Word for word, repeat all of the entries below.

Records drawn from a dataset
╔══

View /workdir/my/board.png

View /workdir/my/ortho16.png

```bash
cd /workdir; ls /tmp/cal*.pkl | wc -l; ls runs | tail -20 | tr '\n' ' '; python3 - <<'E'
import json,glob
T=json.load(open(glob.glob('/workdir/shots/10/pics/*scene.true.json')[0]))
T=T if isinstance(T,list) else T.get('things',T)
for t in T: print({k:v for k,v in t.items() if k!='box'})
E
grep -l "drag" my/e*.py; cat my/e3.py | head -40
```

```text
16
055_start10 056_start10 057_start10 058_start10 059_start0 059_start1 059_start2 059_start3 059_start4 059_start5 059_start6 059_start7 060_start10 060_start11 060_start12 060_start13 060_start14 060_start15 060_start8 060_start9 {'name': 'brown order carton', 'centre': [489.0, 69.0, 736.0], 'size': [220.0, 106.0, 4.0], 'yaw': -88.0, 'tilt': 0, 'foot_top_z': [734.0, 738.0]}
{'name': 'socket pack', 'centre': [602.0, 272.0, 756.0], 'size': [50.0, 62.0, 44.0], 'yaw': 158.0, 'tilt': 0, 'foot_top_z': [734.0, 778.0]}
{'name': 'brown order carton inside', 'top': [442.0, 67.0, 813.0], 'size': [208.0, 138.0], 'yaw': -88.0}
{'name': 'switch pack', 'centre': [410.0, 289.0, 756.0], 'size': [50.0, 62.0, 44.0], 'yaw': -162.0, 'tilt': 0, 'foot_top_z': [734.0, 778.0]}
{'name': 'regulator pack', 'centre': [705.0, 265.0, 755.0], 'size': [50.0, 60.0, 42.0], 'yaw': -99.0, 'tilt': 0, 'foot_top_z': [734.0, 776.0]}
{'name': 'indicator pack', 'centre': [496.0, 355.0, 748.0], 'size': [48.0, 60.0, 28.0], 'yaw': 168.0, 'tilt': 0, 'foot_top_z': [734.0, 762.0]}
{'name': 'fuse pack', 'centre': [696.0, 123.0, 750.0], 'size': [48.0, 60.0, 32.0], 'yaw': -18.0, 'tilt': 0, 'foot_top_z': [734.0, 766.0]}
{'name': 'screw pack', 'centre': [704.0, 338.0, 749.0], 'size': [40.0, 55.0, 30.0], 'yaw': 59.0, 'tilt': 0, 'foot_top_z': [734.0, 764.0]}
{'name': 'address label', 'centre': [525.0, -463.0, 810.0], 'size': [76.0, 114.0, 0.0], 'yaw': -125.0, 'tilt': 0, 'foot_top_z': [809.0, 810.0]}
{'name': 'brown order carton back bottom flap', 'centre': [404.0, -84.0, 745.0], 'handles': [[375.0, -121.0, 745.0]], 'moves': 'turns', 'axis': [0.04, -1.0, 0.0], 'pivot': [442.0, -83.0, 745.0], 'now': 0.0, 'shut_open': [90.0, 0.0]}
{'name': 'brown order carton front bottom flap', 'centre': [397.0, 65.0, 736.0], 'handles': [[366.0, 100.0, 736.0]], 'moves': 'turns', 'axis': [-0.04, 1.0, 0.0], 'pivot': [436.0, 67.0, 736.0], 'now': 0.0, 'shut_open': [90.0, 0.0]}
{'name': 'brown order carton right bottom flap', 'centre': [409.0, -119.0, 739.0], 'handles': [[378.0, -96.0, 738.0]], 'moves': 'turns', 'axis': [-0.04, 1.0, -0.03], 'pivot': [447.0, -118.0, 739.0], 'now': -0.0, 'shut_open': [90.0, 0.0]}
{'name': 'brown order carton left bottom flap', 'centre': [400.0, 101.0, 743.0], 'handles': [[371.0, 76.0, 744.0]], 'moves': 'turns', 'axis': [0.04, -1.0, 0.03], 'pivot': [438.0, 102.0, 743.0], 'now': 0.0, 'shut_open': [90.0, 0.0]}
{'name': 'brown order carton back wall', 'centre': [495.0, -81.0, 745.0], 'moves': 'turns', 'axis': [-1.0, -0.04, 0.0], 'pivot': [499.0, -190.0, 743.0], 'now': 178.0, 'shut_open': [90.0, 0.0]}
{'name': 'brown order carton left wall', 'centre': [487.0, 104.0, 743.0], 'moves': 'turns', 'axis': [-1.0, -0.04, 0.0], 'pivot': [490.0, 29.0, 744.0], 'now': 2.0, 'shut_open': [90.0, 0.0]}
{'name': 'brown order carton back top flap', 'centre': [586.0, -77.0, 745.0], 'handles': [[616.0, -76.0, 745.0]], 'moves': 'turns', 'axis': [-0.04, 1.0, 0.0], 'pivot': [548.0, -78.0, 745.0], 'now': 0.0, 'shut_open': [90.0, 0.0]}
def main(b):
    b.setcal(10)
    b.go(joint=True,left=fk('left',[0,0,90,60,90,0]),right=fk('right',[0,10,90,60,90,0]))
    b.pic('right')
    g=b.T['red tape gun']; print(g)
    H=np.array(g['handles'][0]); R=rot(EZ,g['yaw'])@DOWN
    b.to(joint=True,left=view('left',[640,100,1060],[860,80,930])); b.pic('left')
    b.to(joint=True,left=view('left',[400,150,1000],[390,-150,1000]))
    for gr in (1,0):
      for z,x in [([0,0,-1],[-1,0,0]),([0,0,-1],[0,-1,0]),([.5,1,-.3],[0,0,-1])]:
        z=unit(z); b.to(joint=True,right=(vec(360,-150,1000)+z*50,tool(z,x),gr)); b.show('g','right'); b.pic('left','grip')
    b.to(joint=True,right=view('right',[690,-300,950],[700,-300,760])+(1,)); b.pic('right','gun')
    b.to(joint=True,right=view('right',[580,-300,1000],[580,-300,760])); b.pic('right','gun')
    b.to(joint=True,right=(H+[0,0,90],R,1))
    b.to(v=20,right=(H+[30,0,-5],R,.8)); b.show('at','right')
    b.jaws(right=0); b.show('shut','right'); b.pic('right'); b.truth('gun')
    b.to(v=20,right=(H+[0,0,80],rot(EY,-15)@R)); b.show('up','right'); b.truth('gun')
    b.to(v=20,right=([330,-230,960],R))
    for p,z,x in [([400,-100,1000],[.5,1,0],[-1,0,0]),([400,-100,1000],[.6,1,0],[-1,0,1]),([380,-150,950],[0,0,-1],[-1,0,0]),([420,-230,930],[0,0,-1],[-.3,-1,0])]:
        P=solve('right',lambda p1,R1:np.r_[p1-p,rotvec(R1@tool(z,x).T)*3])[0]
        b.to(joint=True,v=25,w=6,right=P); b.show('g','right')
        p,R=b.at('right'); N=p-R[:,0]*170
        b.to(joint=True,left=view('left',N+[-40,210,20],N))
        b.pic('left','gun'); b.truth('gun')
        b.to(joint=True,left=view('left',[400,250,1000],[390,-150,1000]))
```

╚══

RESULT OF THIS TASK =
View /workdir/my/board.png

View /workdir/my/ortho16.png

```bash
cd /workdir; ls /tmp/cal*.pkl | wc -l; ls runs | tail -20 | tr '\n' ' '; python3 - <<'E'
import json,glob
T=json.load(open(glob.glob('/workdir/shots/10/pics/*scene.true.json')[0]))
T=T if isinstance(T,list) else T.get('things',T)
for t in T: print({k:v for k,v in t.items() if k!='box'})
E
grep -l "drag" my/e*.py; cat my/e3.py | head -40
```

```text
16
055_start10 056_start10 057_start10 058_start10 059_start0 059_start1 059_start2 059_start3 059_start4 059_start5 059_start6 059_start7 060_start10 060_start11 060_start12 060_start13 060_start14 060_start15 060_start8 060_start9 {'name': 'brown order carton', 'centre': [489.0, 69.0, 736.0], 'size': [220.0, 106.0, 4.0], 'yaw': -88.0, 'tilt': 0, 'foot_top_z': [734.0, 738.0]}
{'name': 'socket pack', 'centre': [602.0, 272.0, 756.0], 'size': [50.0, 62.0, 44.0], 'yaw': 158.0, 'tilt': 0, 'foot_top_z': [734.0, 778.0]}
{'name': 'brown order carton inside', 'top': [442.0, 67.0, 813.0], 'size': [208.0, 138.0], 'yaw': -88.0}
{'name': 'switch pack', 'centre': [410.0, 289.0, 756.0], 'size': [50.0, 62.0, 44.0], 'yaw': -162.0, 'tilt': 0, 'foot_top_z': [734.0, 778.0]}
{'name': 'regulator pack', 'centre': [705.0, 265.0, 755.0], 'size': [50.0, 60.0, 42.0], 'yaw': -99.0, 'tilt': 0, 'foot_top_z': [734.0, 776.0]}
{'name': 'indicator pack', 'centre': [496.0, 355.0, 748.0], 'size': [48.0, 60.0, 28.0], 'yaw': 168.0, 'tilt': 0, 'foot_top_z': [734.0, 762.0]}
{'name': 'fuse pack', 'centre': [696.0, 123.0, 750.0], 'size': [48.0, 60.0, 32.0], 'yaw': -18.0, 'tilt': 0, 'foot_top_z': [734.0, 766.0]}
{'name': 'screw pack', 'centre': [704.0, 338.0, 749.0], 'size': [40.0, 55.0, 30.0], 'yaw': 59.0, 'tilt': 0, 'foot_top_z': [734.0, 764.0]}
{'name': 'address label', 'centre': [525.0, -463.0, 810.0], 'size': [76.0, 114.0, 0.0], 'yaw': -125.0, 'tilt': 0, 'foot_top_z': [809.0, 810.0]}
{'name': 'brown order carton back bottom flap', 'centre': [404.0, -84.0, 745.0], 'handles': [[375.0, -121.0, 745.0]], 'moves': 'turns', 'axis': [0.04, -1.0, 0.0], 'pivot': [442.0, -83.0, 745.0], 'now': 0.0, 'shut_open': [90.0, 0.0]}
{'name': 'brown order carton front bottom flap', 'centre': [397.0, 65.0, 736.0], 'handles': [[366.0, 100.0, 736.0]], 'moves': 'turns', 'axis': [-0.04, 1.0, 0.0], 'pivot': [436.0, 67.0, 736.0], 'now': 0.0, 'shut_open': [90.0, 0.0]}
{'name': 'brown order carton right bottom flap', 'centre': [409.0, -119.0, 739.0], 'handles': [[378.0, -96.0, 738.0]], 'moves': 'turns', 'axis': [-0.04, 1.0, -0.03], 'pivot': [447.0, -118.0, 739.0], 'now': -0.0, 'shut_open': [90.0, 0.0]}
{'name': 'brown order carton left bottom flap', 'centre': [400.0, 101.0, 743.0], 'handles': [[371.0, 76.0, 744.0]], 'moves': 'turns', 'axis': [0.04, -1.0, 0.03], 'pivot': [438.0, 102.0, 743.0], 'now': 0.0, 'shut_open': [90.0, 0.0]}
{'name': 'brown order carton back wall', 'centre': [495.0, -81.0, 745.0], 'moves': 'turns', 'axis': [-1.0, -0.04, 0.0], 'pivot': [499.0, -190.0, 743.0], 'now': 178.0, 'shut_open': [90.0, 0.0]}
{'name': 'brown order carton left wall', 'centre': [487.0, 104.0, 743.0], 'moves': 'turns', 'axis': [-1.0, -0.04, 0.0], 'pivot': [490.0, 29.0, 744.0], 'now': 2.0, 'shut_open': [90.0, 0.0]}
{'name': 'brown order carton back top flap', 'centre': [586.0, -77.0, 745.0], 'handles': [[616.0, -76.0, 745.0]], 'moves': 'turns', 'axis': [-0.04, 1.0, 0.0], 'pivot': [548.0, -78.0, 745.0], 'now': 0.0, 'shut_open': [90.0, 0.0]}
def main(b):
    b.setcal(10)
    b.go(joint=True,left=fk('left',[0,0,90,60,90,0]),right=fk('right',[0,10,90,60,90,0]))
    b.pic('right')
    g=b.T['red tape gun']; print(g)
    H=np.array(g['handles'][0]); R=rot(EZ,g['yaw'])@DOWN
    b.to(joint=True,left=view('left',[640,100,1060],[860,80,930])); b.pic('left')
    b.to(joint=True,left=view('left',[400,150,1000],[390,-150,1000]))
    for gr in (1,0):
      for z,x in [([0,0,-1],[-1,0,0]),([0,0,-1],[0,-1,0]),([.5,1,-.3],[0,0,-1])]:
        z=unit(z); b.to(joint=True,right=(vec(360,-150,1000)+z*50,tool(z,x),gr)); b.show('g','right'); b.pic('left','grip')
    b.to(joint=True,right=view('right',[690,-300,950],[700,-300,760])+(1,)); b.pic('right','gun')
    b.to(joint=True,right=view('right',[580,-300,1000],[580,-300,760])); b.pic('right','gun')
    b.to(joint=True,right=(H+[0,0,90],R,1))
    b.to(v=20,right=(H+[30,0,-5],R,.8)); b.show('at','right')
    b.jaws(right=0); b.show('shut','right'); b.pic('right'); b.truth('gun')
    b.to(v=20,right=(H+[0,0,80],rot(EY,-15)@R)); b.show('up','right'); b.truth('gun')
    b.to(v=20,right=([330,-230,960],R))
    for p,z,x in [([400,-100,1000],[.5,1,0],[-1,0,0]),([400,-100,1000],[.6,1,0],[-1,0,1]),([380,-150,950],[0,0,-1],[-1,0,0]),([420,-230,930],[0,0,-1],[-.3,-1,0])]:
        P=solve('right',lambda p1,R1:np.r_[p1-p,rotvec(R1@tool(z,x).T)*3])[0]
        b.to(joint=True,v=25,w=6,right=P); b.show('g','right')
        p,R=b.at('right'); N=p-R[:,0]*170
        b.to(joint=True,left=view('left',N+[-40,210,20],N))
        b.pic('left','gun'); b.truth('gun')
        b.to(joint=True,left=view('left',[400,250,1000],[390,-150,1000]))
```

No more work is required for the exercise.